| ISBN | 3715207094 | |
| Verlag | Atlantis Verlag | |
| Sprache | deutsch | |
| Seiten | 32 | |
| Erscheinungsjahr | 2016 | |
| Extras | - |

Gleich mehrere Personen waren für die Herstellung dieses netten Kinderbuches im Atlantis Verlag zuständig: die Texte im Original hat gleich ein Autorenduo, das unter dem Künstlerbegriff MAKI firmiert, verfasst, die Illustrationen stammen aus der Feder von Eva Rust, übersetzt wurde das 2013 erschienene niederländische Original von Saskia Vennekool.

Wer sich als Erwachsener das Buch durchblättert, wird sofort Assoziationen zu der Komödie „Bruce Allmächtig“ mit Jim Carrey haben. Denn wie dort hat auch hier der kleine Peter auf einmal magische Zauberkräfte und setzt diese nach Lust und Laune ein. Wie kommt es dazu? Peter ist eigentlich ein total braves Kind, hilft im Haushalt, ist nett zu seiner Schwester, dem Familienhund oder seiner Kindergärtnerin oder bringt seine Freunde durch Clownereien zum Lachen. Aber als Papa ihn ihm Garten einmal aus Versehen nassspritzt, wird Peter richtig wütend und beschimpft Papa als „dummen Kühlschrank“. Und prompt verwandelt der sich in das Gesagte, was Peter gar nicht mitbekommt. Immer noch sauer wird der im Weg stehende Hund als „blöder Büffel“ bezeichnet – mit sofortiger Wirkung. Selbst seine Schwester Lilli bleibt nicht verschont und muss fortan als „Trotteltröte“ herumlaufen. Gleiches gilt für die Freunde im Kindergarten, die zu „Knuffelaffe“ und „Giftpilz“ mutieren. Dann endlich bemerkt Peter seine Kräfte und beginnt, Spaß daran zu haben: Oma, Nachbarskinder, Schwimmlehrer oder der Busfahrer leiden nun unter Peters Zaubereien. Als dann beim Abendessen auch noch die Mama als „alter Mülleimer“ tituliert wird, hat Peter wahrlich jedes Lebewesen in seiner Umgebung verwandelt. Und was ist die Konsequenz? Es wird einsam um Peter. Das ist natürlich auch nichts, sodass Peter zerknirscht das einzig wahre Zauberwort murmelt: „tschuldigung“. Sofort werden die Verzauberungen rückgängig gemacht, nur letzte Reste sind an den Personen noch sichtbar. Aber wird Peter so etwas, wie er verspricht, wirklich nie wieder tun?

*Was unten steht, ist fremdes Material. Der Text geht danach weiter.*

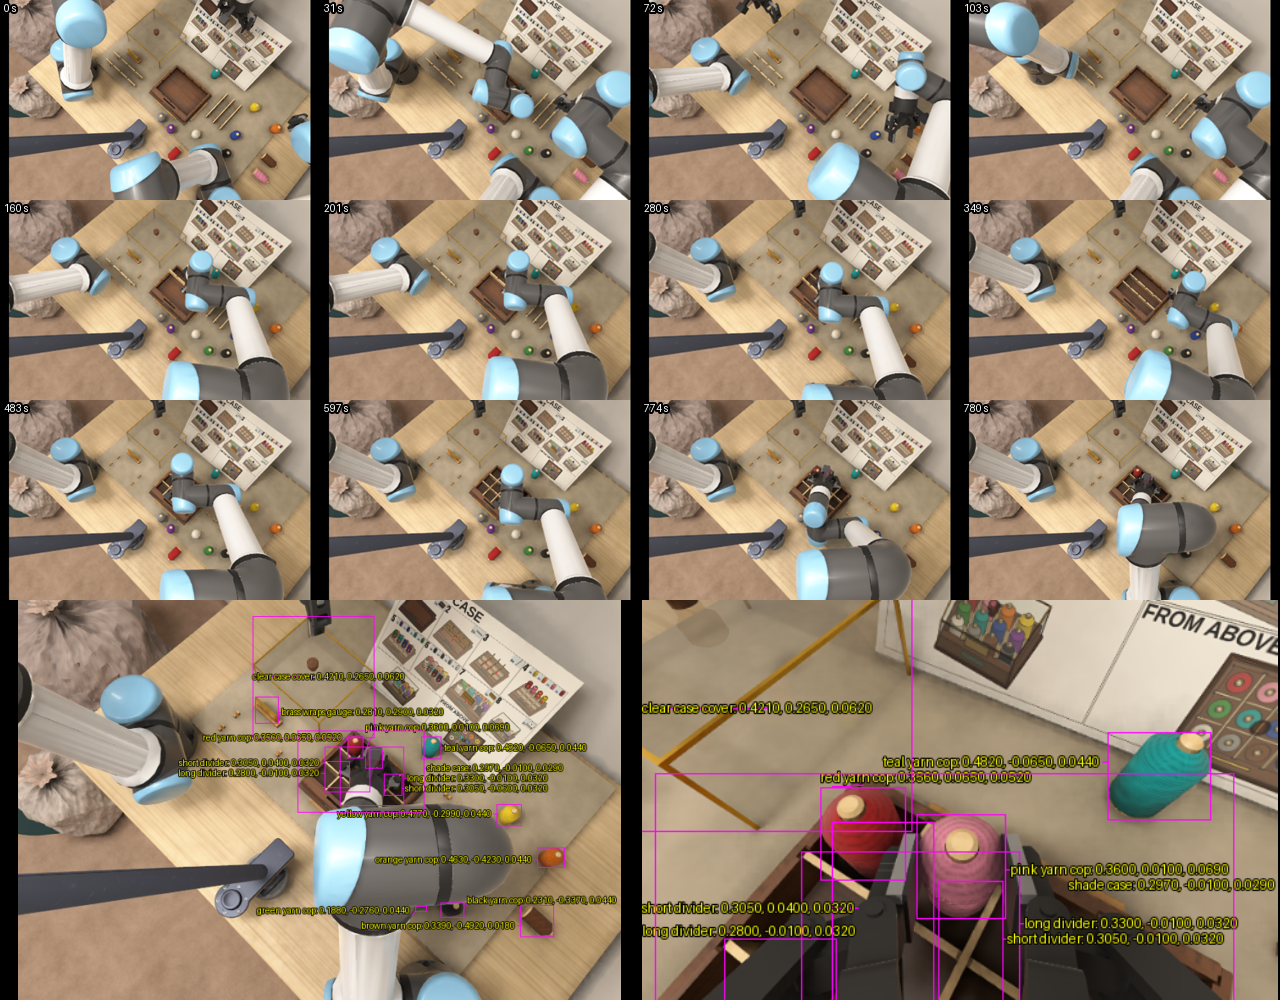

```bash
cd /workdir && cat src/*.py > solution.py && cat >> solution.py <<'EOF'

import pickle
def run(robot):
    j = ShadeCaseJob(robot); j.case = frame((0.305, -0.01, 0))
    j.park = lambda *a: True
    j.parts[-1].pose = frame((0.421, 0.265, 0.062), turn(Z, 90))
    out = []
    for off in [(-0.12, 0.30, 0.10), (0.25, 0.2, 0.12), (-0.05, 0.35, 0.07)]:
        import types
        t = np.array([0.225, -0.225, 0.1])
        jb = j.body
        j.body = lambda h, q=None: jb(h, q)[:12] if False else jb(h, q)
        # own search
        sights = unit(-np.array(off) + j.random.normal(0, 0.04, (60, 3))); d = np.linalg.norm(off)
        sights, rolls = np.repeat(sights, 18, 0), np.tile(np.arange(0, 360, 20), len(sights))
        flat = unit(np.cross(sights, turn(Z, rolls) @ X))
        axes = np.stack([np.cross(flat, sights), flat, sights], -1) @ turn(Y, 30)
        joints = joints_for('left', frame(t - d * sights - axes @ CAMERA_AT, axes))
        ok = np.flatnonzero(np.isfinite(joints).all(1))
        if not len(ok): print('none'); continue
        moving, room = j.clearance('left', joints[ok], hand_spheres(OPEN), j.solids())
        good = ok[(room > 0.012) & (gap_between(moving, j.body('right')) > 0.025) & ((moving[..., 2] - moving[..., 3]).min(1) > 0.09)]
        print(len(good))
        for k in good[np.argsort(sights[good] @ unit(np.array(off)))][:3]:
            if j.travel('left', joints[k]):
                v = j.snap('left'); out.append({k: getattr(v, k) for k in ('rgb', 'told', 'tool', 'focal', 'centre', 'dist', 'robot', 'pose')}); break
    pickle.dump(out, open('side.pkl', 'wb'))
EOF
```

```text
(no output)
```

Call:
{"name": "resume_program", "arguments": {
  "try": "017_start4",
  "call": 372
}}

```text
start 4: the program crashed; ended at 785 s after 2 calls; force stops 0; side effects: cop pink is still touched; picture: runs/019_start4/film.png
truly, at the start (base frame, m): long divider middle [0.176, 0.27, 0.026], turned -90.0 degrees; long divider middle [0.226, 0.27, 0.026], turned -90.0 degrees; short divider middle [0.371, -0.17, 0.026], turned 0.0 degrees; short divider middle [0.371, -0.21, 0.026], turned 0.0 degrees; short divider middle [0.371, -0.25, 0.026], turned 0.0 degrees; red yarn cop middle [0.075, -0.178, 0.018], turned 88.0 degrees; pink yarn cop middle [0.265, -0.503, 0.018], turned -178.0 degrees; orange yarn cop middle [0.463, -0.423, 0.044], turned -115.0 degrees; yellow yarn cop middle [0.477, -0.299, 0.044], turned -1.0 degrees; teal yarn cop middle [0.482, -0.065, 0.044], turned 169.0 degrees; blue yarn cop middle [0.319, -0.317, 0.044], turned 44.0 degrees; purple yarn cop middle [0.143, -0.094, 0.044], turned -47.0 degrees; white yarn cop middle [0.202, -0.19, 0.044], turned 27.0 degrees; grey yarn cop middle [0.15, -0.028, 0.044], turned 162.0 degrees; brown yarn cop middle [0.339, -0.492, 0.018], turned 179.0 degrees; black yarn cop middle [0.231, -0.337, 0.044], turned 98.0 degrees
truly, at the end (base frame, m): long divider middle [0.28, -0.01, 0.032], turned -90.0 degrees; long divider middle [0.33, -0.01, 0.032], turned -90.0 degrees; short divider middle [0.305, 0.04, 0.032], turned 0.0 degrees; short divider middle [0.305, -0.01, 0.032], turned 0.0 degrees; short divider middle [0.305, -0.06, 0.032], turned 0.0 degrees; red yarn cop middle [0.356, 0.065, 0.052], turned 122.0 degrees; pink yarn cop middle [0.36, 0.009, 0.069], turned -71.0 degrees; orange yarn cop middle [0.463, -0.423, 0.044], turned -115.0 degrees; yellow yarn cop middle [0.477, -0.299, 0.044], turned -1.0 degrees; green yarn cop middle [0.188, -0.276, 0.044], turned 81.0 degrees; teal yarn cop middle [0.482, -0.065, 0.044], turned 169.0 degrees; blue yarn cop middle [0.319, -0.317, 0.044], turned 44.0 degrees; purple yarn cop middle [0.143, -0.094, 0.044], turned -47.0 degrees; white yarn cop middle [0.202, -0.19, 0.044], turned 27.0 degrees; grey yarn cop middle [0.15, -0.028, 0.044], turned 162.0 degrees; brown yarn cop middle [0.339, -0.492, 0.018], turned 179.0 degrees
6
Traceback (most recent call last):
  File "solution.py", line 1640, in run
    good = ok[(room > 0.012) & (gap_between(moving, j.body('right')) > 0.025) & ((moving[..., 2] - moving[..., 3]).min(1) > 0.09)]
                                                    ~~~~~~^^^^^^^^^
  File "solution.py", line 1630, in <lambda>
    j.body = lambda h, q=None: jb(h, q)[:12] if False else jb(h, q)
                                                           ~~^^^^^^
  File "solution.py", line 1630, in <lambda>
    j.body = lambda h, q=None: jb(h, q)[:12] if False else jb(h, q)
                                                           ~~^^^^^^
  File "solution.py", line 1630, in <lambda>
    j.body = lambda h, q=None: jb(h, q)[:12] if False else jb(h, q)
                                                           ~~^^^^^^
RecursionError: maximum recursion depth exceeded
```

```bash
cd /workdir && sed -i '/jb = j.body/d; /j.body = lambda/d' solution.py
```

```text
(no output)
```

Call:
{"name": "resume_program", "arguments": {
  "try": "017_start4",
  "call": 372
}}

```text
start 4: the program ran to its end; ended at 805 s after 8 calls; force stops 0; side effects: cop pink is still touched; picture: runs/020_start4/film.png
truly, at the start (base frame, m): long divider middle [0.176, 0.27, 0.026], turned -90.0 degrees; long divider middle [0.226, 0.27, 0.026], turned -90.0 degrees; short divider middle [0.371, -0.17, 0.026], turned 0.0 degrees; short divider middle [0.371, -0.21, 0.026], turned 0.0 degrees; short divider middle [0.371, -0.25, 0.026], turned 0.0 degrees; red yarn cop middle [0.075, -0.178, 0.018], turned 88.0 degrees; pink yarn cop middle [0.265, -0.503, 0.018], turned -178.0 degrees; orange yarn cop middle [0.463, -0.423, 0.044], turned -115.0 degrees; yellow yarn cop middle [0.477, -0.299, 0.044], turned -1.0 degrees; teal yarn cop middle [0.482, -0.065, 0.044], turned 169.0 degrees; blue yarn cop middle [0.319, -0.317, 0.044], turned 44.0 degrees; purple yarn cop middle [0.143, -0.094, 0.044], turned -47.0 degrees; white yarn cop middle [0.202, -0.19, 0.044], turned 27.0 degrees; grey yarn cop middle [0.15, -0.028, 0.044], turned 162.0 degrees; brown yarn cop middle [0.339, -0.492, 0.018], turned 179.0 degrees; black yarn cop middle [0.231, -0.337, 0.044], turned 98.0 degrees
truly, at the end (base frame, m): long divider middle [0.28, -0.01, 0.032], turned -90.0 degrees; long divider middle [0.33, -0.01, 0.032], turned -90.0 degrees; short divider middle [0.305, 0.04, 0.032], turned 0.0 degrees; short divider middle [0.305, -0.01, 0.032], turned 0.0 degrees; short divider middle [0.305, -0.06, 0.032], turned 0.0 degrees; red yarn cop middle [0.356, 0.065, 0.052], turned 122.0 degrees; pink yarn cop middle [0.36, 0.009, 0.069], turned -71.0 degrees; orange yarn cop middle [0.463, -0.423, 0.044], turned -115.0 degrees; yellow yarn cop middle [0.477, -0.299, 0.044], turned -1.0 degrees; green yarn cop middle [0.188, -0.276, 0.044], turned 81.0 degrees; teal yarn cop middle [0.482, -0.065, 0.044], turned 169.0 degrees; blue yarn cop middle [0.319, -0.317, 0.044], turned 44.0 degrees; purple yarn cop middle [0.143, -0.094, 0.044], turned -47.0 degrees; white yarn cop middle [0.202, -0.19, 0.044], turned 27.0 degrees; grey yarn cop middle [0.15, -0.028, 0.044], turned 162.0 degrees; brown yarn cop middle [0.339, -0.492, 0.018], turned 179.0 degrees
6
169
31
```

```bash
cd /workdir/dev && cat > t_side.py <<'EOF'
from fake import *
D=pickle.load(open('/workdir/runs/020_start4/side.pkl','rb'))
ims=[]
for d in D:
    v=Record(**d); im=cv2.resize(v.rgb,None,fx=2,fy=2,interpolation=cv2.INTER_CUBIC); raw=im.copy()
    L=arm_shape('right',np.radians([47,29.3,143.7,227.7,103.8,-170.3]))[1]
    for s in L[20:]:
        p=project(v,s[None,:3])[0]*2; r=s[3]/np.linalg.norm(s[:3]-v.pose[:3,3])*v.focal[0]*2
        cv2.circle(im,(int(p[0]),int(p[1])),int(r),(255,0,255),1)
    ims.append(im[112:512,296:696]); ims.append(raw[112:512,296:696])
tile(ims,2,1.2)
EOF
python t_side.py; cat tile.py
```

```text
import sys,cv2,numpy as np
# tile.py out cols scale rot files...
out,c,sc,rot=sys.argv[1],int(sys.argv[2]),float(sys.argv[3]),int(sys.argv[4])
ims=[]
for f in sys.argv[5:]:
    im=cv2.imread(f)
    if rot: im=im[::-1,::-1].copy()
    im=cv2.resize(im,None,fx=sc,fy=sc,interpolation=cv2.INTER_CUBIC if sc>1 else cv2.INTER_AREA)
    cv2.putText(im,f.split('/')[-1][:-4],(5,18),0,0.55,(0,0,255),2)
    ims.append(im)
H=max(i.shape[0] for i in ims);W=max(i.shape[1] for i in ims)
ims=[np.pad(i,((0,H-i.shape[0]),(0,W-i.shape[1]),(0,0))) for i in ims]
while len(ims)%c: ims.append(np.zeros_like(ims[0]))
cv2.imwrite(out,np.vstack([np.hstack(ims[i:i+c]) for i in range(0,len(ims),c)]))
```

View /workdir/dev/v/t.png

Das Buch bietet unter dem Deckmantel der unwirklichen Verzauberung der anderen ein schönes Grundthema für Kindergartenkinder: andere beschimpfen und beleidigen führt am Ende dazu, dass man niemanden mehr um sich hat, selbst wenn die Flucherei einem anfangs ein Machtgefühl verleiht. Und dass eine Entschuldigung an der richtigen Stelle auch alles wieder ins Reine bringen kann. Allerdings sind erzählerisch ein paar erklärungsbedürftige Stellen im Buch, sodass das eine oder andere ergänzende Wort der vorlesenden Eltern nötig sein dürfte. Denn wieso Peter auf einmal zaubern kann, wird nicht erklärt. Und wieso auf einmal alle verzauberten Personen nach der Rückverwandlung in Peters Wohnung stehen, ist auch nicht so recht zu begreifen – wenngleich das graphisch sehr witzig umgesetzt wurde. Auch die Schlusspointe ist, wenngleich realistisch, doch ein bisschen kontraproduktiv zum vorherigen Verlauf der Geschichte.
Insgesamt sind Idee und Umsetzung des Buches aber gelungen, die beschriebenen „Mängel“ fallen für die Gesamtbewertung nicht allzu stark ins Gewicht.